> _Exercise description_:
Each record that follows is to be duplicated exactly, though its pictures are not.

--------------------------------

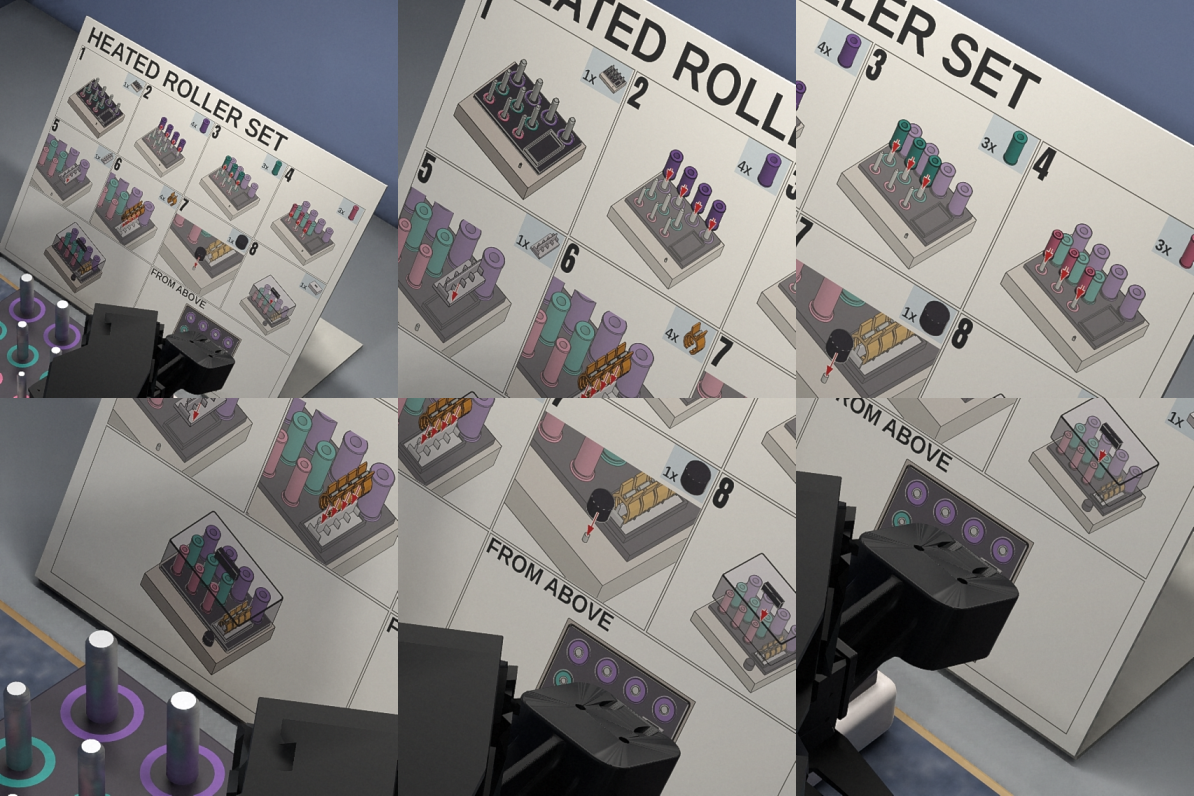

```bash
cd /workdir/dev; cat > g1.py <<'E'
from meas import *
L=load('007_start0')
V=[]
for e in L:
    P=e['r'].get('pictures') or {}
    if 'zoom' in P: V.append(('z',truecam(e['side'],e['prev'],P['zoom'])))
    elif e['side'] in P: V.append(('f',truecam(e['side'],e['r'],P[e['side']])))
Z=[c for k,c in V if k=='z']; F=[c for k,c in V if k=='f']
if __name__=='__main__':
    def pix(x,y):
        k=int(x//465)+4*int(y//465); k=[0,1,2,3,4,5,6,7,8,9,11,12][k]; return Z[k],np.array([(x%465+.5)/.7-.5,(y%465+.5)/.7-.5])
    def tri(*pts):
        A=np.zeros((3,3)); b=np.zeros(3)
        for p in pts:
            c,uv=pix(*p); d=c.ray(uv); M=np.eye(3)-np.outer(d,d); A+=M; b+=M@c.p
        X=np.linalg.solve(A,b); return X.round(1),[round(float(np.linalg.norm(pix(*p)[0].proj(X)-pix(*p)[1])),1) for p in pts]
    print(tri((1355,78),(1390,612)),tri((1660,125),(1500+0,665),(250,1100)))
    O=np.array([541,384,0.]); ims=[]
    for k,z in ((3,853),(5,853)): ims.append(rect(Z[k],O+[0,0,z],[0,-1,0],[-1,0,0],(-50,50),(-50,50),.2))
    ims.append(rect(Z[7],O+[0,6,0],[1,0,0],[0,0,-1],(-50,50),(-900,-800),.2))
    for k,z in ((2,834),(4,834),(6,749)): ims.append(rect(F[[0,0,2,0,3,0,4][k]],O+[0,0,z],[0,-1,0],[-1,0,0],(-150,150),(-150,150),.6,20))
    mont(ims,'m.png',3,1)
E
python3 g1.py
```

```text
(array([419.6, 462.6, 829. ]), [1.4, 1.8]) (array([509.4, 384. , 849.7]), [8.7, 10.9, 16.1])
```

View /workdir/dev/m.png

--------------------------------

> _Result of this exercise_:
```bash
cd /workdir/dev; cat > g1.py <<'E'
from meas import *
L=load('007_start0')
V=[]
for e in L:
    P=e['r'].get('pictures') or {}
    if 'zoom' in P: V.append(('z',truecam(e['side'],e['prev'],P['zoom'])))
    elif e['side'] in P: V.append(('f',truecam(e['side'],e['r'],P[e['side']])))
Z=[c for k,c in V if k=='z']; F=[c for k,c in V if k=='f']
if __name__=='__main__':
    def pix(x,y):
        k=int(x//465)+4*int(y//465); k=[0,1,2,3,4,5,6,7,8,9,11,12][k]; return Z[k],np.array([(x%465+.5)/.7-.5,(y%465+.5)/.7-.5])
    def tri(*pts):
        A=np.zeros((3,3)); b=np.zeros(3)
        for p in pts:
            c,uv=pix(*p); d=c.ray(uv); M=np.eye(3)-np.outer(d,d); A+=M; b+=M@c.p
        X=np.linalg.solve(A,b); return X.round(1),[round(float(np.linalg.norm(pix(*p)[0].proj(X)-pix(*p)[1])),1) for p in pts]
    print(tri((1355,78),(1390,612)),tri((1660,125),(1500+0,665),(250,1100)))
    O=np.array([541,384,0.]); ims=[]
    for k,z in ((3,853),(5,853)): ims.append(rect(Z[k],O+[0,0,z],[0,-1,0],[-1,0,0],(-50,50),(-50,50),.2))
    ims.append(rect(Z[7],O+[0,6,0],[1,0,0],[0,0,-1],(-50,50),(-900,-800),.2))
    for k,z in ((2,834),(4,834),(6,749)): ims.append(rect(F[[0,0,2,0,3,0,4][k]],O+[0,0,z],[0,-1,0],[-1,0,0],(-150,150),(-150,150),.6,20))
    mont(ims,'m.png',3,1)
E
python3 g1.py
```

```text
(array([419.6, 462.6, 829. ]), [1.4, 1.8]) (array([509.4, 384. , 849.7]), [8.7, 10.9, 16.1])
```

View /workdir/dev/m.png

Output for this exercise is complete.